Question

DIVIDE 72 IN FOUR SUCH PARTS THAT THEY ARE IN AP AND THE RATIO IN THE PRODUCT OF FIRST AND THIRD PARTS TO THEY PRODUCT OF THE SECOND AND FOURTH PARTS IS 5RATIO 8

Answer 1

12, 16 , 20 and 24 or, 180, 72, -36 , -144 are parts of 72 in AP.

Divide 72 in four such parts that they are in AP and the ratio of the product of first and third parts to the product of second and fourth parts is 5 : 8.

Let a - 3d , a - d , a + d, a + 3d are four parts of 72 in AP.

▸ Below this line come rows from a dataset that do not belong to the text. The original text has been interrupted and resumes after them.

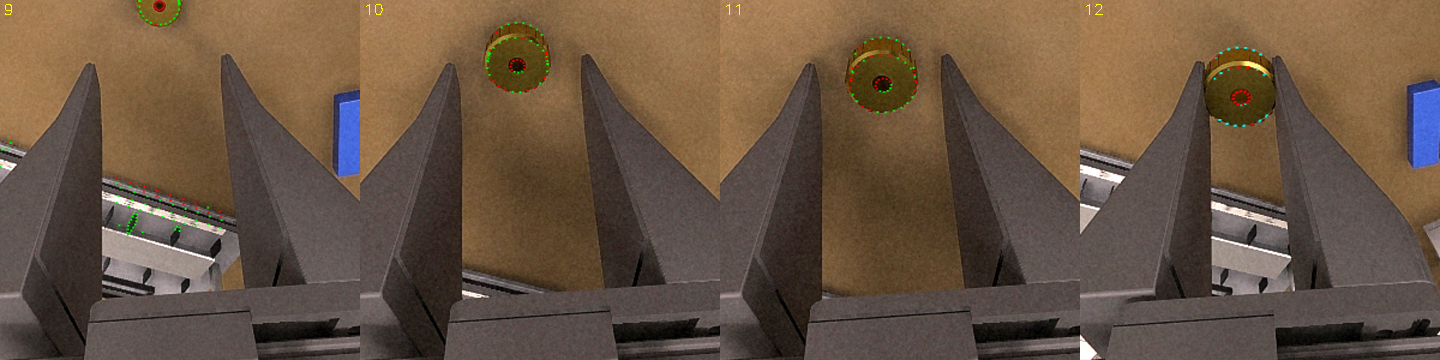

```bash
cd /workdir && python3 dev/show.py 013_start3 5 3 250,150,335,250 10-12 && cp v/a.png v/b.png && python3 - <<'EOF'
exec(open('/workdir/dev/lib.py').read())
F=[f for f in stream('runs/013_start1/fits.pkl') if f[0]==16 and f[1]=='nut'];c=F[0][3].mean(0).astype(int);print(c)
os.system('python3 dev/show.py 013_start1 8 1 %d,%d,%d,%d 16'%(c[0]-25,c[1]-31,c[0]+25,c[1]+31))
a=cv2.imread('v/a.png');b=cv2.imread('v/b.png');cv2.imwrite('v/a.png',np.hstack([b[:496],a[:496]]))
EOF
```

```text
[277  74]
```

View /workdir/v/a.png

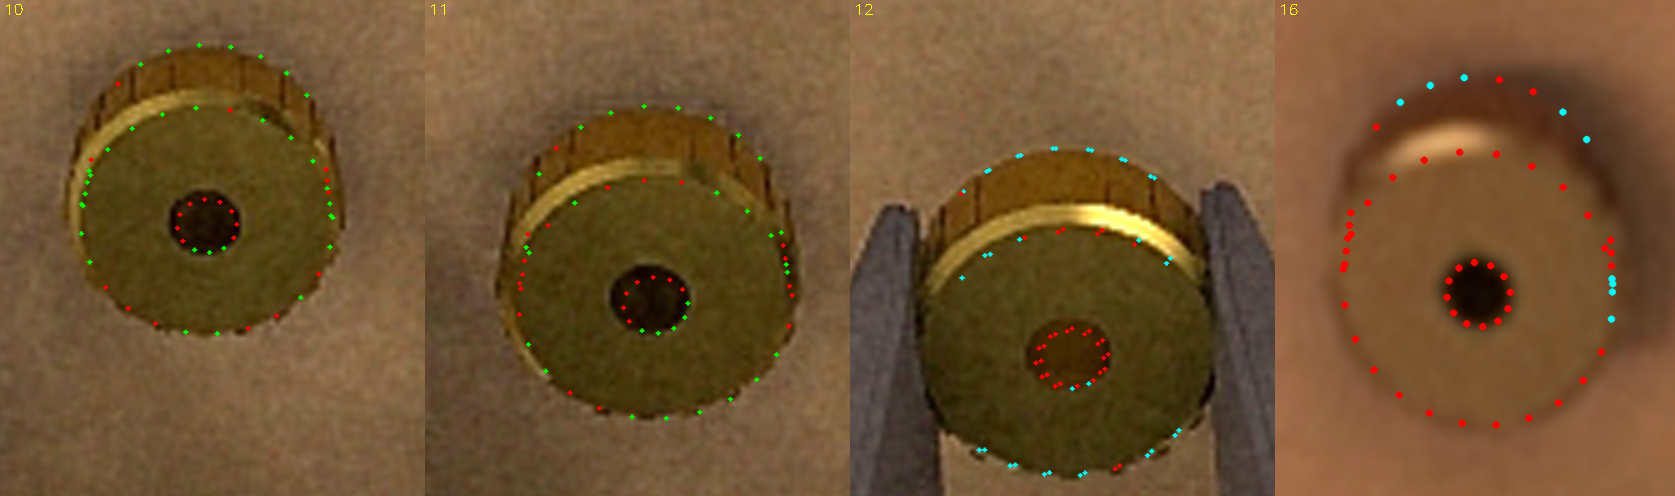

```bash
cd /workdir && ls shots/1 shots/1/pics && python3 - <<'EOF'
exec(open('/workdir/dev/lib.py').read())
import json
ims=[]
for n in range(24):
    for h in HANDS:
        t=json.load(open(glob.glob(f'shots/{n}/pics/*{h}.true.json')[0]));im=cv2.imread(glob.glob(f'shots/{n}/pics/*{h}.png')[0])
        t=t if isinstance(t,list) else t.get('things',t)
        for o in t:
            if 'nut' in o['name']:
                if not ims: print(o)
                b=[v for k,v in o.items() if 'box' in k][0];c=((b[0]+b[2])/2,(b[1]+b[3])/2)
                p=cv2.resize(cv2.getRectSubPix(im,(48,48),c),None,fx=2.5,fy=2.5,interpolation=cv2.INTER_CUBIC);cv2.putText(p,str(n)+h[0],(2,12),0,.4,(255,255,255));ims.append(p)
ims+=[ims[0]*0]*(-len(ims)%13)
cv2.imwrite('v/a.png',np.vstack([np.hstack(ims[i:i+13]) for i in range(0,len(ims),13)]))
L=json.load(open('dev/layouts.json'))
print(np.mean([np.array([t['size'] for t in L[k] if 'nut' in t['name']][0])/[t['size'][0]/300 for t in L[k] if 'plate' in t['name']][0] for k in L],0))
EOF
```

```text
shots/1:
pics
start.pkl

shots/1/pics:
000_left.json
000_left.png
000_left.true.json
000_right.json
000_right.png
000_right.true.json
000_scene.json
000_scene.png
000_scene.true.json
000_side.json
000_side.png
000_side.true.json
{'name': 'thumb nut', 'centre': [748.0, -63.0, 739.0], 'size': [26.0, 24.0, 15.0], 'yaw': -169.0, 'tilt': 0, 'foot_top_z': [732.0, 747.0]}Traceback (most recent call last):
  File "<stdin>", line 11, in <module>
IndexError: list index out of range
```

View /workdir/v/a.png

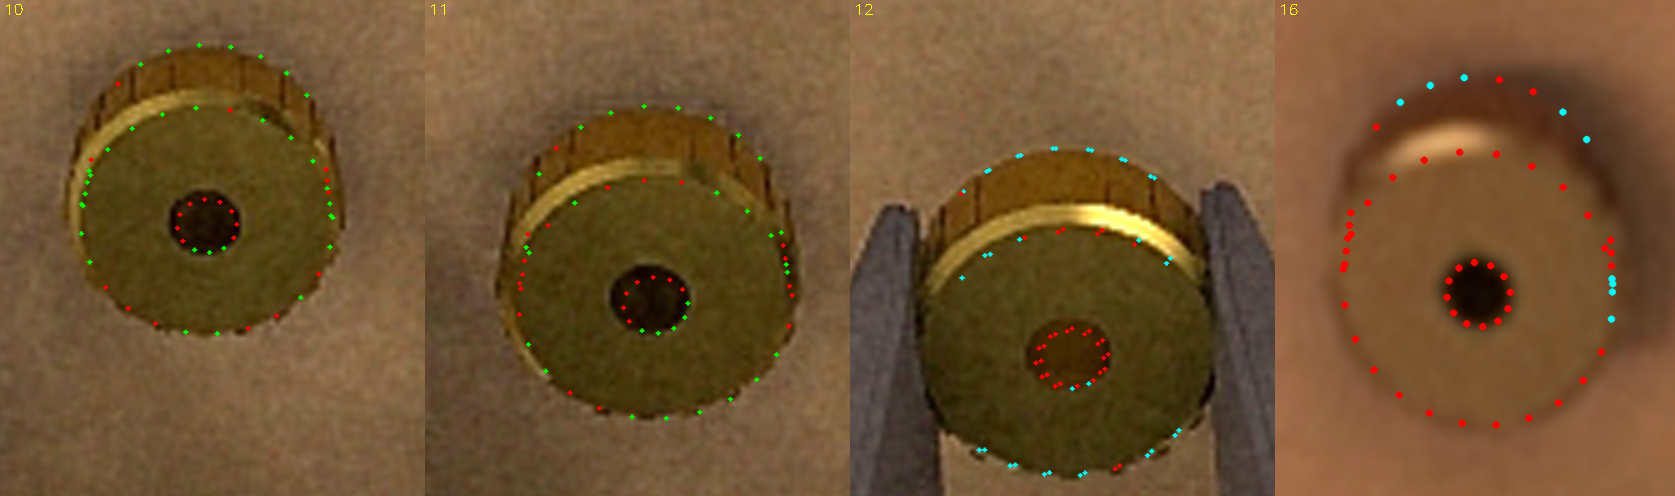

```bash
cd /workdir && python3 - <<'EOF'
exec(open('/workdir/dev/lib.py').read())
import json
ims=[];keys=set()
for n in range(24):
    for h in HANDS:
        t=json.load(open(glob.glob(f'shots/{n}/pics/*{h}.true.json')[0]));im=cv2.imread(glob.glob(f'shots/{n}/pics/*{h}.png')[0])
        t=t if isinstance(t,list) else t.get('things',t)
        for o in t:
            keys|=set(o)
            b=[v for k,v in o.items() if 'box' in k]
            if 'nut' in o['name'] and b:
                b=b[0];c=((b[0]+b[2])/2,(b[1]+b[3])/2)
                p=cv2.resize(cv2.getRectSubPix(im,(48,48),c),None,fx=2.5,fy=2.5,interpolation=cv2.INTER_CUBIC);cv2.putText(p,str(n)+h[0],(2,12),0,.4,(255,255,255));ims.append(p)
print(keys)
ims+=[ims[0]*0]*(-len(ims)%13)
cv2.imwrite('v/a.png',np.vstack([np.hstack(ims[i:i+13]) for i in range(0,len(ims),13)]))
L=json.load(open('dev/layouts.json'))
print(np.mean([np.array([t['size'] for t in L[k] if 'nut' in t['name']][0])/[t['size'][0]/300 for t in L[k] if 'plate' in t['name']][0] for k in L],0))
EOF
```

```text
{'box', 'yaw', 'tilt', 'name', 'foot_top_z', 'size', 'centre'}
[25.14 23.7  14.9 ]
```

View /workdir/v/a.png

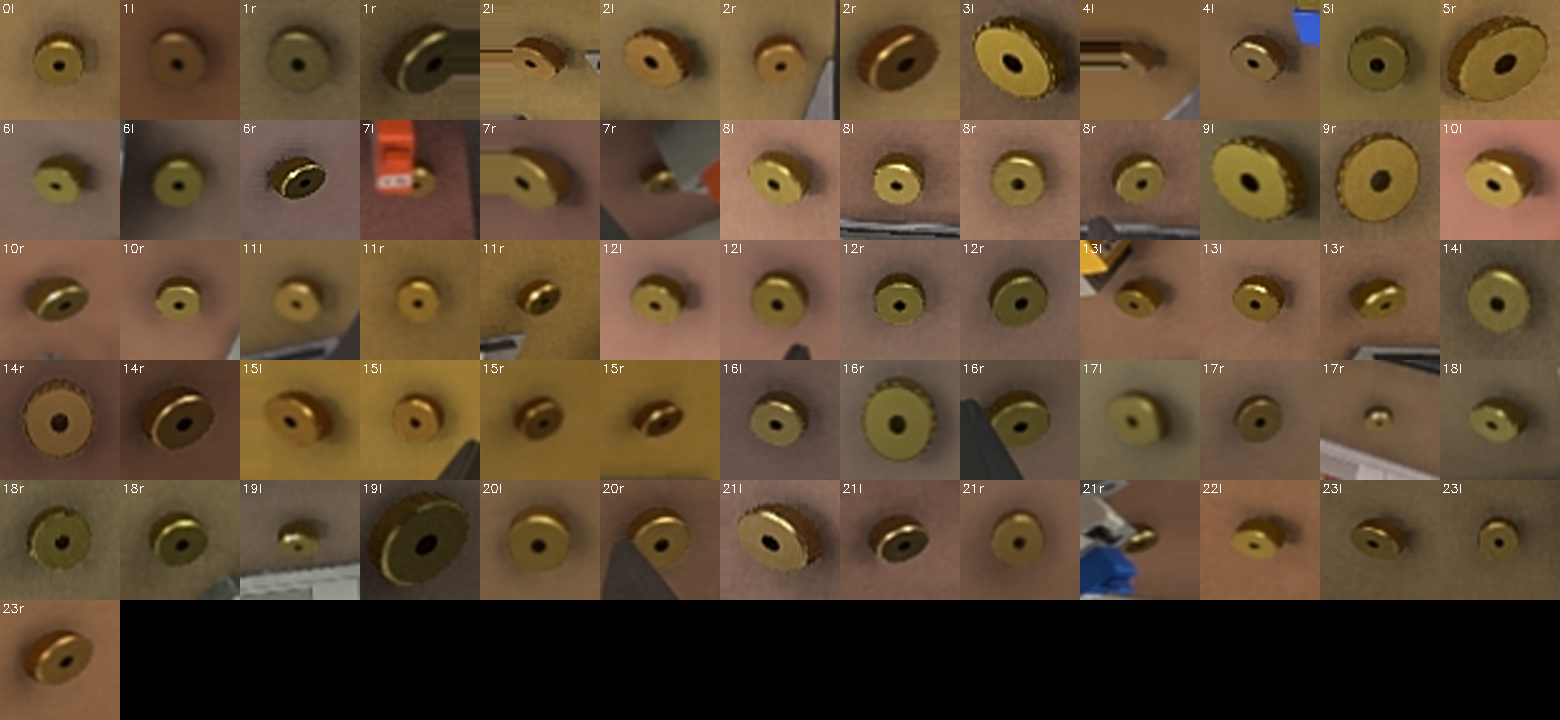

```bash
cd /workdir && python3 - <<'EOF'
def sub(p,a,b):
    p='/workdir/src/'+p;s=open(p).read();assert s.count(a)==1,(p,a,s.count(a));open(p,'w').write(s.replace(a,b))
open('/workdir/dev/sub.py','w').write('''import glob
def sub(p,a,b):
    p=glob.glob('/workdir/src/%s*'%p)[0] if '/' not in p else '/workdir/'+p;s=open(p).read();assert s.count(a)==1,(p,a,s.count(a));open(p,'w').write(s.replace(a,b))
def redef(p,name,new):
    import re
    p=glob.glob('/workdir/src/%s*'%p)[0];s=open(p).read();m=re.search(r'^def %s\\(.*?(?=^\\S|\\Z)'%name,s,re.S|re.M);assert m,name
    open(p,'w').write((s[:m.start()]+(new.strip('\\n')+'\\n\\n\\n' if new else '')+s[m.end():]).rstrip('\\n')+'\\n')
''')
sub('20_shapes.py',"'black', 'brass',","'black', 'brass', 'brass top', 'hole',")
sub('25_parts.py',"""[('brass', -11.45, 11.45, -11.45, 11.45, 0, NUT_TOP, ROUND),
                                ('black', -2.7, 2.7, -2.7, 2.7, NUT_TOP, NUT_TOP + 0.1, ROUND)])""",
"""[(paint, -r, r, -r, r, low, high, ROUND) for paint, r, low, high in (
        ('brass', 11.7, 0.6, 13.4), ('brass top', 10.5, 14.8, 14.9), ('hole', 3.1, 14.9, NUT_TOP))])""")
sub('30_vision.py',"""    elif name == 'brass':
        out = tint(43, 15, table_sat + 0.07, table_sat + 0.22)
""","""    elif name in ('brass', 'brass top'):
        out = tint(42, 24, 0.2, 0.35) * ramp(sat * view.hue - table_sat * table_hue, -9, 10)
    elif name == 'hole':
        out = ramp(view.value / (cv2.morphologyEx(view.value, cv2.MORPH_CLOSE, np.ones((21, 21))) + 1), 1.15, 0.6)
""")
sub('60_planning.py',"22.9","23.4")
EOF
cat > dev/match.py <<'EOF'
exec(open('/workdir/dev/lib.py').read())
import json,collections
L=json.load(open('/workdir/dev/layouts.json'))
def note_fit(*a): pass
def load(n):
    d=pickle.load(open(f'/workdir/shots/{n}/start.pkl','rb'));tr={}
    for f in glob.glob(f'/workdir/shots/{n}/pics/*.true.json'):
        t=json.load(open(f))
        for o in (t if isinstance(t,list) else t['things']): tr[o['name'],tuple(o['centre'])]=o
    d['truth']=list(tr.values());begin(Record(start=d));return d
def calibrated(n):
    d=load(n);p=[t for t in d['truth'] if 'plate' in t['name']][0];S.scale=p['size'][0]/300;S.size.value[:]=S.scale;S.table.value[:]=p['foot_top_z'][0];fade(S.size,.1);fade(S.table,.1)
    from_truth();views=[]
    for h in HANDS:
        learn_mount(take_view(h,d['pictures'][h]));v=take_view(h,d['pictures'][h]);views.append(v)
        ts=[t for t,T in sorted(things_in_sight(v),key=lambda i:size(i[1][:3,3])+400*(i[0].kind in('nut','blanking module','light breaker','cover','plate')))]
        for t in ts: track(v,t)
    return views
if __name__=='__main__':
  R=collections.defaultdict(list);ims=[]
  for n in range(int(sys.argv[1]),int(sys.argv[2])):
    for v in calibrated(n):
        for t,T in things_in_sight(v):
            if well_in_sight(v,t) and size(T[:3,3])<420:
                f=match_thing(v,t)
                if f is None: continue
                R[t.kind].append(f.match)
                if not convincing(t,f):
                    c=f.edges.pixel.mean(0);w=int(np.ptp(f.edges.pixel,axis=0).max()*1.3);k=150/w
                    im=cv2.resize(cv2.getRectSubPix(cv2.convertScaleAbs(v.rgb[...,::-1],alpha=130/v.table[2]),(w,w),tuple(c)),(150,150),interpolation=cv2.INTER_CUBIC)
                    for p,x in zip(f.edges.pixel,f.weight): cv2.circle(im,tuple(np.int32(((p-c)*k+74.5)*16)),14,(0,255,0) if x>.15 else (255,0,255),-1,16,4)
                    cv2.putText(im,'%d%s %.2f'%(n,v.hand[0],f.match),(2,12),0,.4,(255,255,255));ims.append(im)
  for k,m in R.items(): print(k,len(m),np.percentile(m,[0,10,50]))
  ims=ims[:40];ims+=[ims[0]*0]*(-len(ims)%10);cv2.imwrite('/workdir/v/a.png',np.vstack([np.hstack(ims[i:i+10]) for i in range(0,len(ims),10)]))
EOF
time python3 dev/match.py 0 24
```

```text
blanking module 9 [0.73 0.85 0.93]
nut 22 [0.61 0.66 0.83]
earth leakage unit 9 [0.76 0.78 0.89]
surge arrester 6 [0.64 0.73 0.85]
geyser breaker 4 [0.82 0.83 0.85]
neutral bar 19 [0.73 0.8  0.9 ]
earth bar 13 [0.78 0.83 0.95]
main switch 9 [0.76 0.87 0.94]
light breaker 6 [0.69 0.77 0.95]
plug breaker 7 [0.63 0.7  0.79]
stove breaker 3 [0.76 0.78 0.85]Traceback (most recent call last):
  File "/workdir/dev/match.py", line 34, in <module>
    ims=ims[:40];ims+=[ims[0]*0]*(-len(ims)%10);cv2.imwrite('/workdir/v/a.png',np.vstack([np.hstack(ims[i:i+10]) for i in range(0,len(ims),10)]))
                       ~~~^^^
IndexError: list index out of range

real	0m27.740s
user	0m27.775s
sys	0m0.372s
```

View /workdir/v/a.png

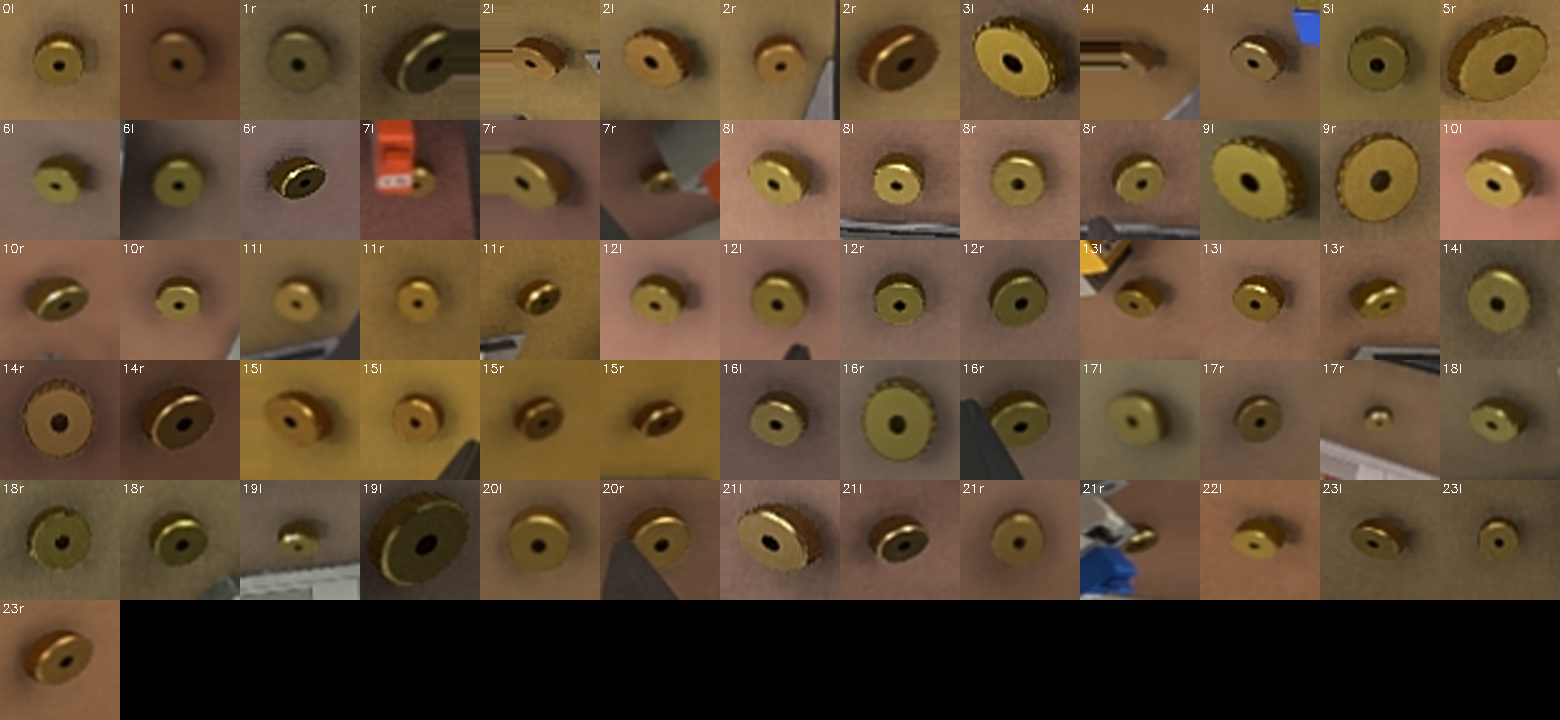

⇒(a - 3d) + (a - d) + (a + d) + (a - 3d) = 72

⇒4a = 72

⇒a = 18

so,

• 1st term = 18 - 3d
• 2nd term = 18 - d
• 3rd term = 18 + d
• 4th term = 18 + 3d

a/c to question,

(1st × 3rd)/(2nd × 4th) = 5/8

⇒{(18 - 3d)(18 + d)}/{(18 - d)(18 + 3d)} = 5/8

⇒8(18 - 3d)(18 + d) = 5(18 - d)(18 + 3d)

⇒8[18(18 + d) - 3d(18 + d)] = 5[18(18 + 3d) - d(18 + 3d)]

⇒8[324 + 18d - 54d - 3d²] = 5[324 + 54d - 18d - 3d²]

⇒3 × 324 - 8 × 36d - 5 × 36d - 8 × 3d² + 5 × 3d² = 0

⇒972 - 13 × 36d - 9d² = 0

⇒d² + 52d - 108 = 0

⇒d² + 54d - 2d - 108 = 0

⇒d(d + 54) - 2(d + 54) = 0

⇒(d + 54)(d - 2) = 0

⇒d = -54 , 2

now numbers are if d = 2

18 - 3d = 18 - 6 = 12

18 - d = 18 - 2 = 16

18 + d = 18 + 2 = 20

18 + 3d = 18 + 6 = 24

hence numbers are 12, 16, 20, 24.

numbers if d = -54

18 - 3d = 18 - 3(-54) = 18 + 162 = 180

18 - d = 18 - (-54) = 18 + 54 = 72

18 + d = 18 - 54 = -36

18 + 3d = 18 + 3d = 18 - 162 = -144

hence numbers are 180, 72 , -36 , -144.

both groups of numbers are correct.

Therefore 12, 16 , 20 and 24 or, 180, 72 , -36 and -144 are parts of 72.

Answer 2

Divide the number $72$ in the AP of four parts.

Explanation:

• Let the four terms in the A.P be $a_1,\ a_2,\ a_3,\ and\ a_4$.
• Now we have, $a_1+a_2+a_3+a_4=72$  
• From the formula of the sum an A.P we get, $\frac{4}{2} (2a_1+3d)=72\\->2a_1+3d=36\ \ \ \ \ \ \ \ \ \ \ ----(a)$  
• Now it is required that the ratio of the products of first-third terms and second-fourth terms is $5:8$.
• Hence we get,          
• $\frac{a_1a_3}{a_2a_4}=\frac{5}{8}\\ ->8a_1(a_1+2d)=5(a_1+d)(a_1+3d)\\ ->8a_1^2+16a_1d=5a_1^2+20a_1d+15d^2\\->3a_1^2-4a_1d-15d^2=0\\->(3a_1+5d)(3d-a_1)=0 \\->a_1=\frac{-5d}{3} ,\ \ a_1=3d$      ----(b)  
• From (a) and (b) we get two possible AP,
• $a_1=3d,\ \ \ \ \ \ \ \ \ \ \ \ \ \ \ \ \ \ \ \ \ \ \ \ \ \ \ \ \ \ \ \ a_1=\frac{-5d}{3} \\-> 9d=36\ \ \ \ \ \ \ \ \ \ \ \ \ \ \ \ \ \ \ \ \ \ \ \ \ \ \ ->-10d+6d=72\\->d=4\ \ \ \ \ \ \ \ \ \ \ \ \ \ \ \ \ \ \ \ \ \ \ \ \ \ \ \ \ \ ->d=18\\AP_1-> 12, 16, 20, 24\ \ \ \ \ \ \ \ \ \ \ \ \ \ \ \ AP_2-> -30, -12, 6, 24$    
• Assuming the required parts are to be of positive numbers the four parts are $12,16,20,24$.